There's no way around it or over it.

I'm trapped on this side forever.

I study the stuff on the other side.

And that pretty much sums up my life, right?

Like, I live on one side of a wall that I can never get across, and I study the stuff on the other side.

Samantha's a geologist who studies the interior of the Earth, miles and miles below us.

We live on this planet that takes care of us and provides this home for us, but yet we have little to no understanding of how much of it works.

And she can never study it directly.

There's no drilling 100 miles deep, so she needs to travel the globe, probing the ground with various instruments.

That's how she ended up in Antarctica in 2012.

At that point, no scientists had studied deeper than three miles below its icy surface.

Antarctica's beautiful in a very stark sort of a way, but I have never been anywhere on the planet where I've seen so much nothing.

There are times when you're out in the field that you cannot tell where the ground ends and the sky begins.

And as Samantha and her team used their field equipment to peer underground, they found something huge.

Something hidden under all of our feet.

Something that could help us better understand some of Earth's biggest geological processes.

Things like tectonic plate movement, why we have a magnetic field, or why we're even here at all.

Ultimately, a planet's ability to support living organisms has a lot to do with how that planet functions.

Why is Earth the only planet that we know of that has life?

And how do the processes that drive this planet ultimately sustain that life?

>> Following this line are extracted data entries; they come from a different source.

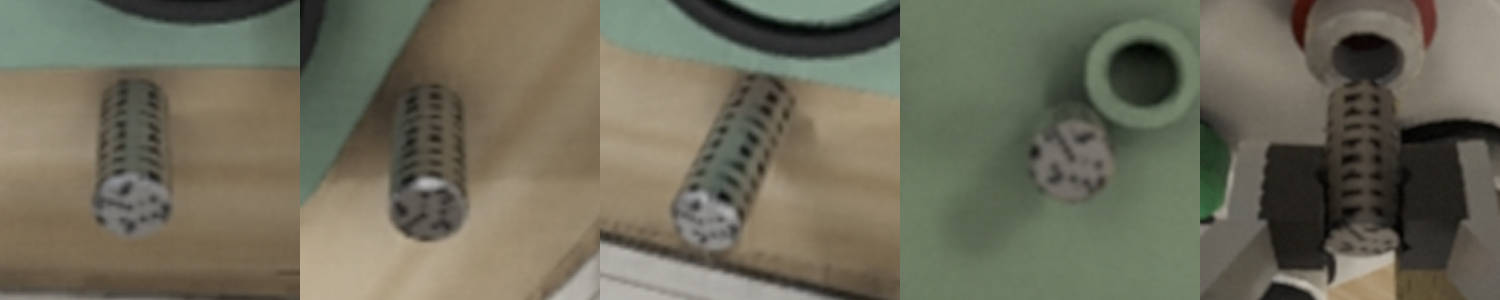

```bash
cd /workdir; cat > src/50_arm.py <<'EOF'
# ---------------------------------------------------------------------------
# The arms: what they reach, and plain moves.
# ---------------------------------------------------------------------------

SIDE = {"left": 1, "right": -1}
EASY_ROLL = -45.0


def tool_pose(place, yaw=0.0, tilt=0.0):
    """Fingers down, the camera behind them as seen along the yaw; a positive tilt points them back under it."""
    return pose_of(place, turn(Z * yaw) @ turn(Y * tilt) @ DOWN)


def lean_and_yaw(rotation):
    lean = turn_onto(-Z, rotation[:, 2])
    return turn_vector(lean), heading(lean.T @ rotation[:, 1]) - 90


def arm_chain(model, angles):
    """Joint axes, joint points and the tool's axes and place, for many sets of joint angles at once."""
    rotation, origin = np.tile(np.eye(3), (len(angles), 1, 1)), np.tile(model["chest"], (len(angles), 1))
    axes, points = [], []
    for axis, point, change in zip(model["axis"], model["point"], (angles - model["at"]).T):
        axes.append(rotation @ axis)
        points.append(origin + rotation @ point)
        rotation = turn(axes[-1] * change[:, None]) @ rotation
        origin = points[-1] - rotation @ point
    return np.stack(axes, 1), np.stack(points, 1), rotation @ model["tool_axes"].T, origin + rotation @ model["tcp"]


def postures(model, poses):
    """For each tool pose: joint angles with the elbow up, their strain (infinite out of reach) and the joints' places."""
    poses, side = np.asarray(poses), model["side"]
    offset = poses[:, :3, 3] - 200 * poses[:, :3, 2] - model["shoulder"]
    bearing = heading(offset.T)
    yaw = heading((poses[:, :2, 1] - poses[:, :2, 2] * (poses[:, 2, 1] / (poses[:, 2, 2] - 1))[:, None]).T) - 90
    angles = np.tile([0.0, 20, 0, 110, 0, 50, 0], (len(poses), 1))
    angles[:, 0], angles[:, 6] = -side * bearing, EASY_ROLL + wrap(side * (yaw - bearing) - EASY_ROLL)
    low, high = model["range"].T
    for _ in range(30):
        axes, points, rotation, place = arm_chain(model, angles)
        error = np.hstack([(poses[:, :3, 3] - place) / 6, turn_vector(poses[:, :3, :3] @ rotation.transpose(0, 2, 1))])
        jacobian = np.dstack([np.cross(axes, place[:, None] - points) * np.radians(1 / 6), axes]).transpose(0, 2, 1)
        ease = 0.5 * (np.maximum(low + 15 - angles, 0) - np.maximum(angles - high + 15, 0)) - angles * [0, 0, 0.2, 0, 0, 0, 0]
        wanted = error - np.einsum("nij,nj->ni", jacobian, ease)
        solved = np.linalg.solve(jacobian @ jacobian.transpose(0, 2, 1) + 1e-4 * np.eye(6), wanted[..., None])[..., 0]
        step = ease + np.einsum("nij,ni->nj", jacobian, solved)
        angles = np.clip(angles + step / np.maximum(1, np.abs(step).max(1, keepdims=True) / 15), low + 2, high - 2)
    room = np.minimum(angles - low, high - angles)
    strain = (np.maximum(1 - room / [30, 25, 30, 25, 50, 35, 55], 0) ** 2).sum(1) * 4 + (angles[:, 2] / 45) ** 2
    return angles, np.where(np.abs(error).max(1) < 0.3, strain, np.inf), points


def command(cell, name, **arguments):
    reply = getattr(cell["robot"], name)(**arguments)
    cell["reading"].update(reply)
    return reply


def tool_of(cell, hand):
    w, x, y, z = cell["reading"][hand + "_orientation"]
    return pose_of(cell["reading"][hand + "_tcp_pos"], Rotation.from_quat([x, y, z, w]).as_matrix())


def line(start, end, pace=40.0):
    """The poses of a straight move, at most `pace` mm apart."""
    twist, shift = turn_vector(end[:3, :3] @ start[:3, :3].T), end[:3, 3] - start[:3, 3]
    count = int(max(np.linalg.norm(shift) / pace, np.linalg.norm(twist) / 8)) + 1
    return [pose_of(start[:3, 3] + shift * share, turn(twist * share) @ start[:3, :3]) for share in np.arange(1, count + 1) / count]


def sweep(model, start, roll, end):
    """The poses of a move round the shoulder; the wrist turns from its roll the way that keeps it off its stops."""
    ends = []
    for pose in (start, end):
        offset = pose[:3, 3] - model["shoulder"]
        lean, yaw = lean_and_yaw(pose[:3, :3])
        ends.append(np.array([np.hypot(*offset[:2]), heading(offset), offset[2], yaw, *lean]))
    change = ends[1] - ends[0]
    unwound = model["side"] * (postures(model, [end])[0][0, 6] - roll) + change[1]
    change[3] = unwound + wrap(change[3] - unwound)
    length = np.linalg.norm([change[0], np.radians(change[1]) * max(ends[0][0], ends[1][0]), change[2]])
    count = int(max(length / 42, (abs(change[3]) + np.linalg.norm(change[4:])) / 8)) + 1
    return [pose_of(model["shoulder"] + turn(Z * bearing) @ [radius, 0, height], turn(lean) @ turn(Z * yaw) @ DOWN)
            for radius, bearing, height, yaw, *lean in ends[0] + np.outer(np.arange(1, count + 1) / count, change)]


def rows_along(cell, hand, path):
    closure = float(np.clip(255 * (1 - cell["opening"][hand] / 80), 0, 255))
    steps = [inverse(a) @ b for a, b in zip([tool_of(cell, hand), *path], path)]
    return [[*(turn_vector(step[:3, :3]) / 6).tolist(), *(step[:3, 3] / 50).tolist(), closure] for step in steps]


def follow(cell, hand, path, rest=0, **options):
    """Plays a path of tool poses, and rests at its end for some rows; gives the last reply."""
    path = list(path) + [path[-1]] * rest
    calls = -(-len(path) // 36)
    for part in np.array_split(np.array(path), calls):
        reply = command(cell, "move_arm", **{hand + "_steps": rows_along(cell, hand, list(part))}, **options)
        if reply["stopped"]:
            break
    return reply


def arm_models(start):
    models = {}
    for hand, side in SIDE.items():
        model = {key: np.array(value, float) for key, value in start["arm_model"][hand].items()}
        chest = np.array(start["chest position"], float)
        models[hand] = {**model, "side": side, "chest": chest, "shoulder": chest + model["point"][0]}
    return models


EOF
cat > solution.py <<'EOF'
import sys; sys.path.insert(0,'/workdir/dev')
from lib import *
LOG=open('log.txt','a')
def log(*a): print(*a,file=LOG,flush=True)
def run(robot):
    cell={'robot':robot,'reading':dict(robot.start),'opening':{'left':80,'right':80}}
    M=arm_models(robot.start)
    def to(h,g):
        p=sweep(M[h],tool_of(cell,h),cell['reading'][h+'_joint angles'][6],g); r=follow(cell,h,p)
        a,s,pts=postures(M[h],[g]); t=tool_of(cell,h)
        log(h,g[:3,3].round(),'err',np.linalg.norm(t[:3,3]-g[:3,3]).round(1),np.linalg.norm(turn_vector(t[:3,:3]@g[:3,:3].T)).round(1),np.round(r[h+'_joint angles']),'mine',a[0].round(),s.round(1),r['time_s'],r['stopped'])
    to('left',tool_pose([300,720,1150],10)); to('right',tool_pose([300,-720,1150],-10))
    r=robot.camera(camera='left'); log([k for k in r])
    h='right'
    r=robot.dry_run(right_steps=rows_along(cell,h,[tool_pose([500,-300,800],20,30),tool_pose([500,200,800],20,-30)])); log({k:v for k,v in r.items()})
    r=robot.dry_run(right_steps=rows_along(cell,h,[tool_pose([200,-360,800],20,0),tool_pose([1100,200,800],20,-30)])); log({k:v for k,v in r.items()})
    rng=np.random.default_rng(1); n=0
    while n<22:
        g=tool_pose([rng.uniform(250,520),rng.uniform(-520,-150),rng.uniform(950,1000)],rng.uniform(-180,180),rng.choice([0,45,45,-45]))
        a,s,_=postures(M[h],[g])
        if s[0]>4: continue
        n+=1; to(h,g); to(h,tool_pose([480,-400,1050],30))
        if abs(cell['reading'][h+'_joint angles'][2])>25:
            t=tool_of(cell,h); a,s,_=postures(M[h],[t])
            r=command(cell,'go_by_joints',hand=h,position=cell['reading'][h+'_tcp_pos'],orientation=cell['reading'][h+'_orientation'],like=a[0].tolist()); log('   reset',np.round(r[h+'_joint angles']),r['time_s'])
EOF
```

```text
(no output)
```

I'm Manning Went, and this week on Unexplainable, what Samantha's team found under Antarctica and how their discovery shakes up some of our most basic understandings of the earth.

As you might imagine, working in Antarctica is a little challenging.

I grew up in Wisconsin, so I'm used to winter, but not surprisingly, it's cold.

Samantha and her team spent six weeks stationed at a research center in Antarctica.

Antarctica.

And even though it was the middle of summer, the conditions could be brutal.

The wind was howling and you were up at high altitude and your working conditions were somewhere in the neighborhood of about minus 40 degrees.

Awfully chilly.

But when the sun was out, the wind was calmer, and it was only about freezing, those were the days that Samantha could get out to her work site.

You drive out to the airfield with all your equipment and whatnot, and you board a very small airplane, probably could park it in my living room.

The first thing Samantha did at the site was grab a shovel and start digging.

My biggest thing was also keeping my hands warm and keeping my fingers doing what they needed to do.

It took Samantha's team a couple hours to dig a few waist-deep holes.

Then they had to lower down hundreds of pounds of equipment.

Basically, those instruments are what are recording the signals from earthquakes.

These instruments are recording earthquakes that are happening all over the world, not just in Antarctica.

Anything above about a magnitude five, anywhere in the world, we can see that.

And those earthquakes help Samantha understand what's happening inside the Earth.

When an earthquake happens somewhere, it sends energy through the inside of our Earth.

The energy she's talking about is a series of seismic waves, which are basically huge vibrations.

They can come from earthquakes, but they can also come from things like volcanic eruptions or landslides, anything big big enough to shake the earth.

And as those waves move underground, they get altered and distorted.

What's inside this planet has a big impact on those waves.

You know, how fast these waves move depends on what it's moving through.

And that's sort of the heart and soul of seismology.

It works a lot like sound, which is also just waves of energy.

Listening to someone's voice sounds different depending on whether you're hearing them through a concrete wall,

whether you're hearing them through sand,

whether you're hearing them underwater.

This is how Samantha can study the deep earth underneath Antarctica and see beyond a wall that she can't cross.

Scientists have been doing these types of studies for decades, all over the world, and they've learned the basics of what the interior of our planet looks like.

At its simplest, you can think of the Earth like a big layer cake.

The frosting, or the very top layer, is the crust.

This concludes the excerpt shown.